Sandwiching the story of a crown prince becoming a true king of his people, not through status but by action, the zombie action is spectacularly riveting. There is still a macabre sense of humour embedded in certain bloody scenes where characters are dispatched in ridiculous ways that made me guffaw. Scenes of zombies swarming the landscape is jaw-dropping and inventive. The science of how the zombies work and ultimately destroyed is well-explained. In short, if you love your zombie action, this one has it in spades and in bloody refreshing ways.

I particularly enjoyed how they closed out Crown Prince Lee Chang’s arc. In any narrative, what he has done through two seasons is more than enough to make him become the king twice over, but such is the way of a man who has learned benevolence and kindness that he understands the throne is an obstacle in showing love for his people. That would have been a fitting ending, but Kim Eun-hee, the writer of Kingdom, fast-forwards the story a few years later and sets up an enticing promise of S3 with some clever expositions ending with a mouth-watering cameo.

And thus begins the long wait for S3. I have mixed feelings with that not because I don’t want to see how the story will progress, but it means Kim Eun-hee will have her hands full and probably won’t have time for Signal S2, my favourite TV series of 2016. I will just have to be patient. Right now, I am rubbing my hands in child-like glee to see what will happen in S3.

Rating 4 of 5


4 / 5

TV Series Review: Kingdom (S1) (2019), Abra-cadaver…This Korean Period Zombie Series Hits a Bone Run

Prior to watching this my wifey and I saw Rampant, also a Korean period zombie movie set in the Joseon Dynasty. This one bored us to death. It made us so sleepy that we turned in at 1030pm. That NEVER happens.

Then we gave Netflix’s Kingdom a whirl because I read that it is written by Kim Eun-hee who wrote the compelling Signal (2016), one of the best things that happened that year. A few minutes into it we realised the story is practically the same as Rampant – court intrigue, some power hungry scumbag wants to rule the kingdom, a prince who is still wet behind his ears; all this right smack in the middle of a zombie apocalypse. But the similarities end here.

Kingdom does everything right. The humour never feels forced, characters lift off the screen and those damn zombies are the killer. The great zombie movies always know how to capture a microcosm of society, from the cowards to the heroes, and make it fun. Kingdom has that in spades. Every episode shows you the basest of human behaviour and also the best.
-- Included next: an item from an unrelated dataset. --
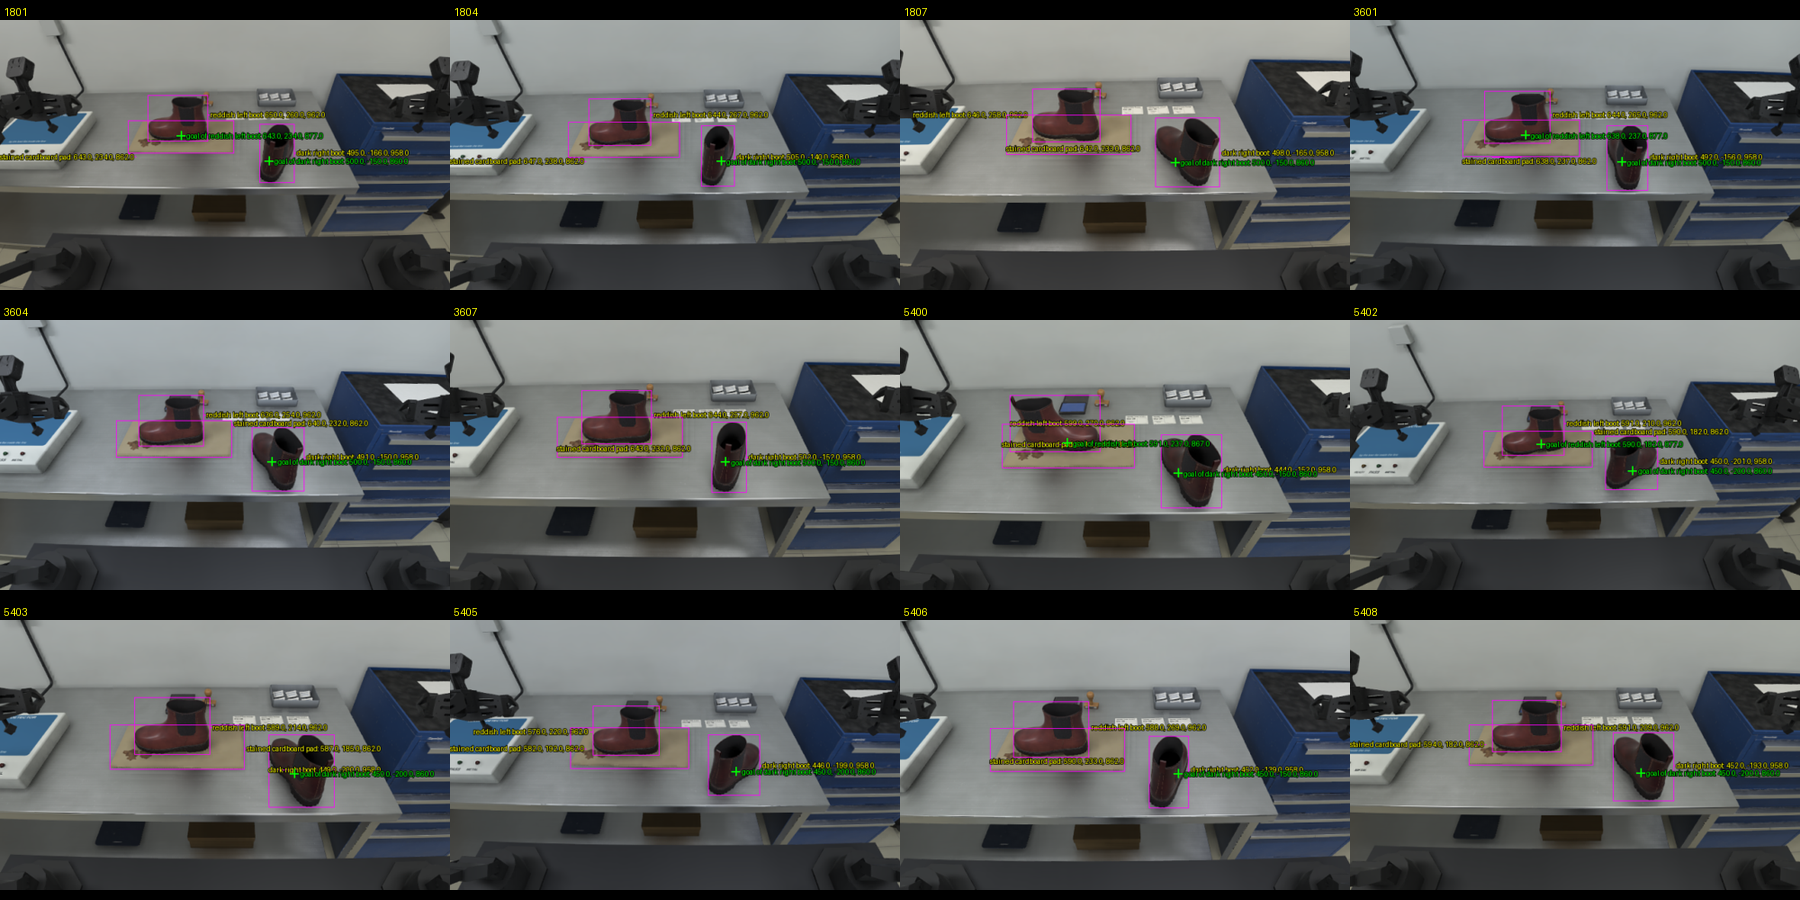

The visuals are great. The locations are stunning. The zombies are incredible to behold. The premise of how they come to be is horrific. To tell you more is to spoil the fun for you.



I enjoyed the crown prince’s arc. Like the prince in Rampant, he gradually learns the ways of a good king by caring for the weak and developing a mind of a military strategist.

The scenes of zombie carnage are superbly set-up and shot. Pathos is never in short supply and unlike Rampant we actually care for the characters here.

However, the zombies rightfully take centrestage. The physics of their movement, the singularity of their feral desire and their physical look, all outstanding.

There are only 6 episodes in the first season and it ends with a cliffhanger that gives the saturated genre a good kick in the butt. 

You know I can’t recommend Rampant at all, but watching it before you see Kingdom will show you how everything can go wrong even if you have an amazing story premise. Then you will begin to understand and marvel at the mechanics in the crafting of a good zombie entertainer.